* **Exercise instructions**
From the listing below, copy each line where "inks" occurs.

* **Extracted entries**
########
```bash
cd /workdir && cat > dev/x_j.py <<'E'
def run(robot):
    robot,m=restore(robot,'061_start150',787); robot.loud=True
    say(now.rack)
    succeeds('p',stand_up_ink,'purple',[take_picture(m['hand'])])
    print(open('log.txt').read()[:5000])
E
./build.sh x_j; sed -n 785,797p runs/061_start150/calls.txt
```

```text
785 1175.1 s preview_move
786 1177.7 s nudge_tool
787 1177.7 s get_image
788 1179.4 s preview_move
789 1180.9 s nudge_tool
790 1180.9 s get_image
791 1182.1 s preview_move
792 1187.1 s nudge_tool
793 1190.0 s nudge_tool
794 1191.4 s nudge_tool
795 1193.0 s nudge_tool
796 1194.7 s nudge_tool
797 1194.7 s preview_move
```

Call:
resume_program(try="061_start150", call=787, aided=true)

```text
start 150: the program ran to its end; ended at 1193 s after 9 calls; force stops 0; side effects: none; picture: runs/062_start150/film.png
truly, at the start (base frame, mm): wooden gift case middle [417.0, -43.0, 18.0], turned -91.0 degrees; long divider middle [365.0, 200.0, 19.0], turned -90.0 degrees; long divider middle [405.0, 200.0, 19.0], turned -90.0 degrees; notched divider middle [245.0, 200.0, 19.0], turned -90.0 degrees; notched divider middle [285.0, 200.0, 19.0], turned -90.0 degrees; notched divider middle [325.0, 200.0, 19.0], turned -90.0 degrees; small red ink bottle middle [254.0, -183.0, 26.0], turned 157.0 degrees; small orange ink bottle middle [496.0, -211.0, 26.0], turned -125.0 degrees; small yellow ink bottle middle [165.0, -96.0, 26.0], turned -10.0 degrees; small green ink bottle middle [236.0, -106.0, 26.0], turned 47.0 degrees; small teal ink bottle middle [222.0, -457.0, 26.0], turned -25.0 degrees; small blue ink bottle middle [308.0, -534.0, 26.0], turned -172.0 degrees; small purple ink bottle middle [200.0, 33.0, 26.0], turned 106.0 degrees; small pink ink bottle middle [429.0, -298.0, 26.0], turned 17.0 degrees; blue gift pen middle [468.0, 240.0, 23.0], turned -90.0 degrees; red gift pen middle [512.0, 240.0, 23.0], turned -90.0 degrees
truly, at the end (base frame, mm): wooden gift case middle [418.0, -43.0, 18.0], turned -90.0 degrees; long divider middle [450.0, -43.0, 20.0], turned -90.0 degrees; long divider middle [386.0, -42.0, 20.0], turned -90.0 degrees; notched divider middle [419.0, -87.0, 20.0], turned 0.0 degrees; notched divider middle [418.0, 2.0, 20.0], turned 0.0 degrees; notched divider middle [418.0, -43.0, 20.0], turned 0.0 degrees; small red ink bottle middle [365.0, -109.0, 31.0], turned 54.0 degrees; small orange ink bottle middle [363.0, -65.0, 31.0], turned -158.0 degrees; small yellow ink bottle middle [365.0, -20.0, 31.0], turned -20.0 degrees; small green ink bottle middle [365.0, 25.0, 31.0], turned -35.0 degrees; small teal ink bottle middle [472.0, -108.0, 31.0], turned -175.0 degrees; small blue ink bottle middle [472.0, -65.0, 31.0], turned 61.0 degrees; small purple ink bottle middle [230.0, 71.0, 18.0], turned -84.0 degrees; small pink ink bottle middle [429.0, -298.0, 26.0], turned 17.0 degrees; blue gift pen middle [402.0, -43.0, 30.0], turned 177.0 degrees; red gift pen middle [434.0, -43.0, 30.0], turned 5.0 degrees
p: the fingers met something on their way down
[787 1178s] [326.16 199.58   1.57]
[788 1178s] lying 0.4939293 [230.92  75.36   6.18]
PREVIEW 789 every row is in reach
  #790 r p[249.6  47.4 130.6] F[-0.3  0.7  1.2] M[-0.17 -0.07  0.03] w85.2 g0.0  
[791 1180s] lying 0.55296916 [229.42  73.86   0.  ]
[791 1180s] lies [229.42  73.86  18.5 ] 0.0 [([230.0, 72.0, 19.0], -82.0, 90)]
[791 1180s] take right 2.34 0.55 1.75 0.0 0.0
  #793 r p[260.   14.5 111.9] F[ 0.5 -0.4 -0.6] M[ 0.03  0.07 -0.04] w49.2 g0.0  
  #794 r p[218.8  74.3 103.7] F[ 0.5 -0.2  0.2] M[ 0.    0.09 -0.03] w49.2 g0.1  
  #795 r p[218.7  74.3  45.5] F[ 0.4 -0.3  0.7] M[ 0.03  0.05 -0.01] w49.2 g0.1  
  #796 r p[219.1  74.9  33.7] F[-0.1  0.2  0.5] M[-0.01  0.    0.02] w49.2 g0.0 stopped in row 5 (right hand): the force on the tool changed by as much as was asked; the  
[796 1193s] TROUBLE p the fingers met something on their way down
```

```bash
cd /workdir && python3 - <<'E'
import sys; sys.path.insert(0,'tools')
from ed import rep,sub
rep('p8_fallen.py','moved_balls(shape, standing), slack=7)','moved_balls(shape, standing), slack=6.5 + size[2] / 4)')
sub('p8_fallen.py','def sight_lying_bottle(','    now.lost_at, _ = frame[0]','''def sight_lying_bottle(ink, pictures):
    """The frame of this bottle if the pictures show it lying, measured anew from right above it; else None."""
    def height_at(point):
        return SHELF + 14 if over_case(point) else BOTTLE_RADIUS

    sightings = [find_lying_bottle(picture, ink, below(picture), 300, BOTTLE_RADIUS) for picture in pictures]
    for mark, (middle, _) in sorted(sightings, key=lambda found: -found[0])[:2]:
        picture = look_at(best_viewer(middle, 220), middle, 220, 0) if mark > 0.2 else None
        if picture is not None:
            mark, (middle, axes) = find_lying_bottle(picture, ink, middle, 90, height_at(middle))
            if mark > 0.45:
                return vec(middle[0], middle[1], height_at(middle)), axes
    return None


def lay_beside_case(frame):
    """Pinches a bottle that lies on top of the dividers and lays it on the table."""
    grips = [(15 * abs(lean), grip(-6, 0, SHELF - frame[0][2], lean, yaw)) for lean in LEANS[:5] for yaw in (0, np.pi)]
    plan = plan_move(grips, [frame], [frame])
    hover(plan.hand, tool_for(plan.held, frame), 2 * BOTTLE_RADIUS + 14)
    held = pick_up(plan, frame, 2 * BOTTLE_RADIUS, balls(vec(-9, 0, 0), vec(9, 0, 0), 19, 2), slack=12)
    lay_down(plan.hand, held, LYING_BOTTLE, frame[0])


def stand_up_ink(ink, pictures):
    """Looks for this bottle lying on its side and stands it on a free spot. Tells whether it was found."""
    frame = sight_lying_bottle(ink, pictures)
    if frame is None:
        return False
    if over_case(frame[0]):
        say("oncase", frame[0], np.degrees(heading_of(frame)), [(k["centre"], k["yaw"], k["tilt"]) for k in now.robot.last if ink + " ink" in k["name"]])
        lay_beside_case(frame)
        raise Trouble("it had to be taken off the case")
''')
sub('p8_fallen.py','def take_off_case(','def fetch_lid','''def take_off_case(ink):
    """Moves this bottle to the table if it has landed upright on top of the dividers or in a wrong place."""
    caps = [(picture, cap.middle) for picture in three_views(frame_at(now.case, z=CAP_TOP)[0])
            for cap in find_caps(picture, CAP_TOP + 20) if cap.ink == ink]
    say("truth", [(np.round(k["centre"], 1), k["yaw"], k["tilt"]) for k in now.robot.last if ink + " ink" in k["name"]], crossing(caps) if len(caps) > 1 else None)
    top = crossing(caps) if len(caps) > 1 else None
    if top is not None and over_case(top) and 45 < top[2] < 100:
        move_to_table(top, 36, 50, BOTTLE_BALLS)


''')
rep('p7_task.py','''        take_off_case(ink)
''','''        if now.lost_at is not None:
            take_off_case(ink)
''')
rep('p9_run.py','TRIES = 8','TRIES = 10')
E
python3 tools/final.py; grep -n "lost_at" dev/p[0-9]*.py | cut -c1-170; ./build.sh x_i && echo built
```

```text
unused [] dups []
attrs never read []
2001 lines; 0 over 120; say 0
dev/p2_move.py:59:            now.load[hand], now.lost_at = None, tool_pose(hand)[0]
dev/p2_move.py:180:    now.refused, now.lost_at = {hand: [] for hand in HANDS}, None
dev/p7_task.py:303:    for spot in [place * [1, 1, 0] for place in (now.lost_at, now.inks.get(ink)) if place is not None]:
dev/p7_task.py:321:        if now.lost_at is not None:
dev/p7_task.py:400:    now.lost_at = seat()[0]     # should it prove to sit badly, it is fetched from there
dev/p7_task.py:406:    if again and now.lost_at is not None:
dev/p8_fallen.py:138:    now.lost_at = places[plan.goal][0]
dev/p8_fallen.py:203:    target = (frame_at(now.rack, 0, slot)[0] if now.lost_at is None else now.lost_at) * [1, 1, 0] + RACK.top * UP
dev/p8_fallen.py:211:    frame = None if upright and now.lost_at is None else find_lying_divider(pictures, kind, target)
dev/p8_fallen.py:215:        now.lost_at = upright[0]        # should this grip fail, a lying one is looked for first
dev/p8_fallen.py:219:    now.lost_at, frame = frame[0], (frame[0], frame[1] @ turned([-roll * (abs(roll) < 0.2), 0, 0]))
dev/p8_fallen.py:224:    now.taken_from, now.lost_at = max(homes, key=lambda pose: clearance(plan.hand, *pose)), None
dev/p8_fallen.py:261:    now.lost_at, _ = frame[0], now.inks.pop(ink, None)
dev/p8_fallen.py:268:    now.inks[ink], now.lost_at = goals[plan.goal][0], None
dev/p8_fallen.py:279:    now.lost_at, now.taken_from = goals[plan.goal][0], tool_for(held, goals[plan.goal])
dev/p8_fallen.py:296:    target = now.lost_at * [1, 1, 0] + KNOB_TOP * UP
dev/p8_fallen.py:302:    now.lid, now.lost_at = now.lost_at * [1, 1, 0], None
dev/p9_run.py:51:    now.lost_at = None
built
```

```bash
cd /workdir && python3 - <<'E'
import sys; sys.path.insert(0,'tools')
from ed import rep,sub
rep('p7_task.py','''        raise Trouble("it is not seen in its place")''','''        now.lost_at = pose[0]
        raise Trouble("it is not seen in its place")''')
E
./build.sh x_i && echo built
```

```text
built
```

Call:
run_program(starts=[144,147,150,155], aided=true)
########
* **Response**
dev/p7_task.py:303:    for spot in [place * [1, 1, 0] for place in (now.lost_at, now.inks.get(ink)) if place is not None]:
dev/p8_fallen.py:261:    now.lost_at, _ = frame[0], now.inks.pop(ink, None)
dev/p8_fallen.py:268:    now.inks[ink], now.lost_at = goals[plan.goal][0], None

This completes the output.